The Prime Minister Rt. Hon. Robinah Nabbanja has revealed that the new budget strategy for the financial year 2026/2027 is set to strengthen the coordination and implementation of Government programs by improving efficiency, strengthening project execution, and increasing productivity of programs to deliver more results within the available resources.
“The Budget Strategy aims at deepening the implementation of the anchor growth sectors of the Agro-Industrialization, Tourism Development, Mineral-Based Industrial Development, Science Technology and Innovation including ICT and Creative Arts Industry (ATMS) and, the Enablers” she said.
Ms Nabbanja made the remarks while opening the at the National Budget Conference for the Financial Year 2026/2027 Budget Strategy at Speke Resort and Convention Center, Munyonyo on Thursday.
“Government’s position is to deliver Uganda into the middle-income status through the Tenfold Growth Strategy of growing the economy tenfold from the base of USD 61.3 billion in FY2025/26 to USD 500 billion by the year 2040” she said
Ms Nabbanja further urged all Ministers and Accounting Officers, to ensure their priority areas for next financial year, are aligned to the ATMS and enablers in line with the NRM ideology.
“As we start the planning and budgeting process for FY 2026/27, our task is to ensure we are all committed to the efforts lifting the 33% of our population from the subsistence economy to the money economy by working through Government wealth creation programs” she said.

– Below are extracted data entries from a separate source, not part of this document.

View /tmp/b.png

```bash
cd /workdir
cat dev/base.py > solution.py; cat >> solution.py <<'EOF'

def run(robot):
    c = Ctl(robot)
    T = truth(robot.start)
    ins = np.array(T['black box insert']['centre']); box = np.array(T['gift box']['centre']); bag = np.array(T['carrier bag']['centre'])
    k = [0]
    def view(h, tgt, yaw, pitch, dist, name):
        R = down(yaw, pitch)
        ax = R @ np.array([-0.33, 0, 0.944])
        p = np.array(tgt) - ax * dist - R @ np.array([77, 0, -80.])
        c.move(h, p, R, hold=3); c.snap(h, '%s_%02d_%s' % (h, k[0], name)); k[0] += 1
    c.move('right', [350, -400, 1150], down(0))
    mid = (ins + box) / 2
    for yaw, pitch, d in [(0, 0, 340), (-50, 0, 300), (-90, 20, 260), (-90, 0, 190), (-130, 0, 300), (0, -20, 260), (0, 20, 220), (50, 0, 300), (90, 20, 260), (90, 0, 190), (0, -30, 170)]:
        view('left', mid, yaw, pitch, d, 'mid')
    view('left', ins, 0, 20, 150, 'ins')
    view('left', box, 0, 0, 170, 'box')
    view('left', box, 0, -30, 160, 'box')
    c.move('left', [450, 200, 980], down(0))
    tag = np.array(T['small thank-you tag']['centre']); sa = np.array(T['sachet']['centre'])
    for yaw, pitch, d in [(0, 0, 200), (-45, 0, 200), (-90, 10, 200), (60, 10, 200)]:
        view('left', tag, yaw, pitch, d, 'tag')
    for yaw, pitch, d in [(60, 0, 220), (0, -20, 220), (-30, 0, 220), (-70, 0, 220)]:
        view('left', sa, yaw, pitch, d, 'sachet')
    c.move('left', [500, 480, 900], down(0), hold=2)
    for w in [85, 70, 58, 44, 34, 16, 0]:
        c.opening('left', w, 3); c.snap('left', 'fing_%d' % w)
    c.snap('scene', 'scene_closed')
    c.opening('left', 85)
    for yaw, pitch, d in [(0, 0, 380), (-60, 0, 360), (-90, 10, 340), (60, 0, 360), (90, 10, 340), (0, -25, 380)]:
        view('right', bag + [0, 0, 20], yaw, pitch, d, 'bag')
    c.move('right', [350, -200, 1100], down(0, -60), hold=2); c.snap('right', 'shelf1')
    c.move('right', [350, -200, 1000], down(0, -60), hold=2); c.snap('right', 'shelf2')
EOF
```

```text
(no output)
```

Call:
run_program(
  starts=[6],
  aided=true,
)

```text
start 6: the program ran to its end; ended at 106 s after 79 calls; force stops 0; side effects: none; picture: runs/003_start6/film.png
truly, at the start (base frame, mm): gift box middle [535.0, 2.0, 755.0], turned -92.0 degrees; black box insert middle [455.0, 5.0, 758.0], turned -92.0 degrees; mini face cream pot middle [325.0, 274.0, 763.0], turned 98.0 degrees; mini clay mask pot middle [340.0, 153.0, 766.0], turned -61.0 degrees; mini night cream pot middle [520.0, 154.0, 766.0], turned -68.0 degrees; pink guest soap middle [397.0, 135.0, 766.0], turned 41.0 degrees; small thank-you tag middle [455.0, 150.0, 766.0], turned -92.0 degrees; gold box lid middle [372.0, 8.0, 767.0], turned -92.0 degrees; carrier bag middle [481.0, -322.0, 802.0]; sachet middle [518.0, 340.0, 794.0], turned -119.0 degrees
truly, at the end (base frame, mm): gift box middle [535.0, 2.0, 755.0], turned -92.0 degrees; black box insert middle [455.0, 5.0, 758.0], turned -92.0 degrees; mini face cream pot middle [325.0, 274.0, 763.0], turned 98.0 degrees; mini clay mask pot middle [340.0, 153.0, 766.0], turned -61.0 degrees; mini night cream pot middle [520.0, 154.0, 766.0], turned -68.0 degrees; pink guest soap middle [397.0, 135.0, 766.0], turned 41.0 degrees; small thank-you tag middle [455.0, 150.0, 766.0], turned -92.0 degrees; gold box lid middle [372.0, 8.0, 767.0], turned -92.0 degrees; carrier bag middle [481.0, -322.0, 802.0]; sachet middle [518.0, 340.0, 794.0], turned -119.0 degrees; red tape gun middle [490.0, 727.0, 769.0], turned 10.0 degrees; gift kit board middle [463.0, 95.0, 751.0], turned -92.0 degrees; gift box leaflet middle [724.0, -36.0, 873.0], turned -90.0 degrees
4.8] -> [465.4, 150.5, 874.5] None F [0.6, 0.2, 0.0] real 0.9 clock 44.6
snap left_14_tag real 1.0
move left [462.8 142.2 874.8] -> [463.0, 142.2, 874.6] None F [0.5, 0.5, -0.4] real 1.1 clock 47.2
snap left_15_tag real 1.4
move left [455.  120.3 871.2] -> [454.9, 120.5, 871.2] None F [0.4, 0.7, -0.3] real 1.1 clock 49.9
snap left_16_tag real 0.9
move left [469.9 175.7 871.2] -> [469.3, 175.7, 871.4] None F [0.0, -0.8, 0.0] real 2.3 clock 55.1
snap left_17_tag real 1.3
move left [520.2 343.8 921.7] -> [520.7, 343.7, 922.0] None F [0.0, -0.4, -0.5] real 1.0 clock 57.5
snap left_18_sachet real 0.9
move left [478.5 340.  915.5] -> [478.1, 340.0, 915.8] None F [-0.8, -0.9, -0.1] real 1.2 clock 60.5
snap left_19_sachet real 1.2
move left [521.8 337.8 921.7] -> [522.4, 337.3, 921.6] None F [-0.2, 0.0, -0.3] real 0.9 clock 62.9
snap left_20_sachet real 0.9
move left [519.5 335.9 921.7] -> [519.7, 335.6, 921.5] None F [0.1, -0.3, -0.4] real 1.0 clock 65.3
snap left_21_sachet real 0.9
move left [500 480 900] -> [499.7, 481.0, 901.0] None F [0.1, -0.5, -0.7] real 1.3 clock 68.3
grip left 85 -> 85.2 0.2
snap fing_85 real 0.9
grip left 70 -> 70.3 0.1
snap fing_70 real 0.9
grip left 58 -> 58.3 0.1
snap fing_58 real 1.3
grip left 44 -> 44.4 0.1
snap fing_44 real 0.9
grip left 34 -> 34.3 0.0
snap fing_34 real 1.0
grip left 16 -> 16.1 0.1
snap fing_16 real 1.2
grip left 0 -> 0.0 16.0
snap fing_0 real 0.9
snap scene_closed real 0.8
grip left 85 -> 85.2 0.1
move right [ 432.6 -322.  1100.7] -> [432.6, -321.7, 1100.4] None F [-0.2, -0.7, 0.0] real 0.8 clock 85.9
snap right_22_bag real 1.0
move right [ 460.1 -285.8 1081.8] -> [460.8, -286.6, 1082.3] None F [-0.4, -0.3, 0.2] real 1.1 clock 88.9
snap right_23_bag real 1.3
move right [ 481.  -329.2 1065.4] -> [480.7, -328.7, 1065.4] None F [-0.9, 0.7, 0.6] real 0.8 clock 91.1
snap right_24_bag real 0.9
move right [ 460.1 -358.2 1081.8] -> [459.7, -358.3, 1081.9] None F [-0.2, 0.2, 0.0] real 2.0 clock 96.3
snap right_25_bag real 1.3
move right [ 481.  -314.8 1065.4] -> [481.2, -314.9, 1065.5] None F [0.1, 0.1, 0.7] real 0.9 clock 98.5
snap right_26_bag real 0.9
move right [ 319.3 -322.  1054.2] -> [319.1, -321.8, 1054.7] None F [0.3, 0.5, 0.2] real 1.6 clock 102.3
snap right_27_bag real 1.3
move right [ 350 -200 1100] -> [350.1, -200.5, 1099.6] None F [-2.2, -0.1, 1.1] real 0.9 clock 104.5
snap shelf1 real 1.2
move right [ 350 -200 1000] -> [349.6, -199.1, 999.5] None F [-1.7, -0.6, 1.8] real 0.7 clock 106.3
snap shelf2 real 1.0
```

The Permanent secretary and secretary to the treasury Ramathan Ggoobi said the ministry has stepped up budget scrutiny and analysis to curb the challenges of Budget Games and how they negatively impact the Budget Cycle during planning, budgeting, execution, reporting, and accountability.
“Each Ministry, Local Government, Mission Abroad, Referral Hospital, Public University or Agency of Government, should plan and budget in such a way that prioritizes first, all Government of Uganda Obligations as a first call on the available resources, then statutory obligations (salaries, wages, pension and gratuity), and subsequently fixed costs (utilities, food, rent etc), and their core business/functions” he said.
Ggoobi said with such planning and budgeting, government will reduce supplementary budget requests, improve budget credibility and ultimately enhance service delivery.